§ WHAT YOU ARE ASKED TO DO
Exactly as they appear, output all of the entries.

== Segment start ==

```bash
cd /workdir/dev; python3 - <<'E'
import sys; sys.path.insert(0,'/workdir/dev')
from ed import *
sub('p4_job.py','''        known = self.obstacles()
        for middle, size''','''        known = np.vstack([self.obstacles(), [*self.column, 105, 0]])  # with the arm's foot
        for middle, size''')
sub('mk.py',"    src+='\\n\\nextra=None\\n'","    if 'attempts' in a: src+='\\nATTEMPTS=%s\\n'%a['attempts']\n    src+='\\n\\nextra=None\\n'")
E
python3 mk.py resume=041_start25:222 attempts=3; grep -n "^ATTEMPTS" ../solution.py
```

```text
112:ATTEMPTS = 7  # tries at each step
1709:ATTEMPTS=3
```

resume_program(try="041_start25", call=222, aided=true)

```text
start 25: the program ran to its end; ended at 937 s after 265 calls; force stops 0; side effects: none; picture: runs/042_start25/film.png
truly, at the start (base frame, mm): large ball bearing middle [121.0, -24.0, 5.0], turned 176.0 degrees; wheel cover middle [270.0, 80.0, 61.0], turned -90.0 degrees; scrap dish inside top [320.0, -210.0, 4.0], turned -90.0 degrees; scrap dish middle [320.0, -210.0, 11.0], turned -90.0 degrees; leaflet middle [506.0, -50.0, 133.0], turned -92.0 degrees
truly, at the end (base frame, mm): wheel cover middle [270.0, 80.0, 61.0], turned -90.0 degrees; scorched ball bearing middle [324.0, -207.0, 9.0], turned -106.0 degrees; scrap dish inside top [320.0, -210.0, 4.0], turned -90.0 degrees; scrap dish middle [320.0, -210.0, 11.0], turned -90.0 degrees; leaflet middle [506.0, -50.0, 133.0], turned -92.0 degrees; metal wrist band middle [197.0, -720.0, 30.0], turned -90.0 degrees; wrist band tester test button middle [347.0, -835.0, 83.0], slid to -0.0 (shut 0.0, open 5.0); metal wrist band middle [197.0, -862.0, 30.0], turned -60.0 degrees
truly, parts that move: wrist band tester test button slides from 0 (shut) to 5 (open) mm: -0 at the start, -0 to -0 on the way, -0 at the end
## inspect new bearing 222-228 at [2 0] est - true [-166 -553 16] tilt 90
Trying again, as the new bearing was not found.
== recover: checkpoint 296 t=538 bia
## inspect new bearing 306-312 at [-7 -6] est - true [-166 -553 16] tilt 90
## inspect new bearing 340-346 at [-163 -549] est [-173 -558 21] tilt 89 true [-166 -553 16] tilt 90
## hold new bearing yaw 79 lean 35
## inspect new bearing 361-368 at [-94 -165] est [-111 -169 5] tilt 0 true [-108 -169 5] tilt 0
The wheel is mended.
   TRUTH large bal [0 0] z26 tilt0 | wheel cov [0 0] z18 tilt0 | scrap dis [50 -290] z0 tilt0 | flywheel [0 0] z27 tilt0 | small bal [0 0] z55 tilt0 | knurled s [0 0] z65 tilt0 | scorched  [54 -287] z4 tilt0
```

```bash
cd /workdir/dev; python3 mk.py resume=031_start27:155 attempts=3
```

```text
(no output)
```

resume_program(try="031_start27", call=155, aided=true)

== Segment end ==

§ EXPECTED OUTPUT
```bash
cd /workdir/dev; python3 - <<'E'
import sys; sys.path.insert(0,'/workdir/dev')
from ed import *
sub('p4_job.py','''        known = self.obstacles()
        for middle, size''','''        known = np.vstack([self.obstacles(), [*self.column, 105, 0]])  # with the arm's foot
        for middle, size''')
sub('mk.py',"    src+='\\n\\nextra=None\\n'","    if 'attempts' in a: src+='\\nATTEMPTS=%s\\n'%a['attempts']\n    src+='\\n\\nextra=None\\n'")
E
python3 mk.py resume=041_start25:222 attempts=3; grep -n "^ATTEMPTS" ../solution.py
```

```text
112:ATTEMPTS = 7  # tries at each step
1709:ATTEMPTS=3
```

resume_program(try="041_start25", call=222, aided=true)

```text
start 25: the program ran to its end; ended at 937 s after 265 calls; force stops 0; side effects: none; picture: runs/042_start25/film.png
truly, at the start (base frame, mm): large ball bearing middle [121.0, -24.0, 5.0], turned 176.0 degrees; wheel cover middle [270.0, 80.0, 61.0], turned -90.0 degrees; scrap dish inside top [320.0, -210.0, 4.0], turned -90.0 degrees; scrap dish middle [320.0, -210.0, 11.0], turned -90.0 degrees; leaflet middle [506.0, -50.0, 133.0], turned -92.0 degrees
truly, at the end (base frame, mm): wheel cover middle [270.0, 80.0, 61.0], turned -90.0 degrees; scorched ball bearing middle [324.0, -207.0, 9.0], turned -106.0 degrees; scrap dish inside top [320.0, -210.0, 4.0], turned -90.0 degrees; scrap dish middle [320.0, -210.0, 11.0], turned -90.0 degrees; leaflet middle [506.0, -50.0, 133.0], turned -92.0 degrees; metal wrist band middle [197.0, -720.0, 30.0], turned -90.0 degrees; wrist band tester test button middle [347.0, -835.0, 83.0], slid to -0.0 (shut 0.0, open 5.0); metal wrist band middle [197.0, -862.0, 30.0], turned -60.0 degrees
truly, parts that move: wrist band tester test button slides from 0 (shut) to 5 (open) mm: -0 at the start, -0 to -0 on the way, -0 at the end
## inspect new bearing 222-228 at [2 0] est - true [-166 -553 16] tilt 90
Trying again, as the new bearing was not found.
== recover: checkpoint 296 t=538 bia
## inspect new bearing 306-312 at [-7 -6] est - true [-166 -553 16] tilt 90
## inspect new bearing 340-346 at [-163 -549] est [-173 -558 21] tilt 89 true [-166 -553 16] tilt 90
## hold new bearing yaw 79 lean 35
## inspect new bearing 361-368 at [-94 -165] est [-111 -169 5] tilt 0 true [-108 -169 5] tilt 0
The wheel is mended.
   TRUTH large bal [0 0] z26 tilt0 | wheel cov [0 0] z18 tilt0 | scrap dis [50 -290] z0 tilt0 | flywheel [0 0] z27 tilt0 | small bal [0 0] z55 tilt0 | knurled s [0 0] z65 tilt0 | scorched  [54 -287] z4 tilt0
```

```bash
cd /workdir/dev; python3 mk.py resume=031_start27:155 attempts=3
```

```text
(no output)
```

resume_program(try="031_start27", call=155, aided=true)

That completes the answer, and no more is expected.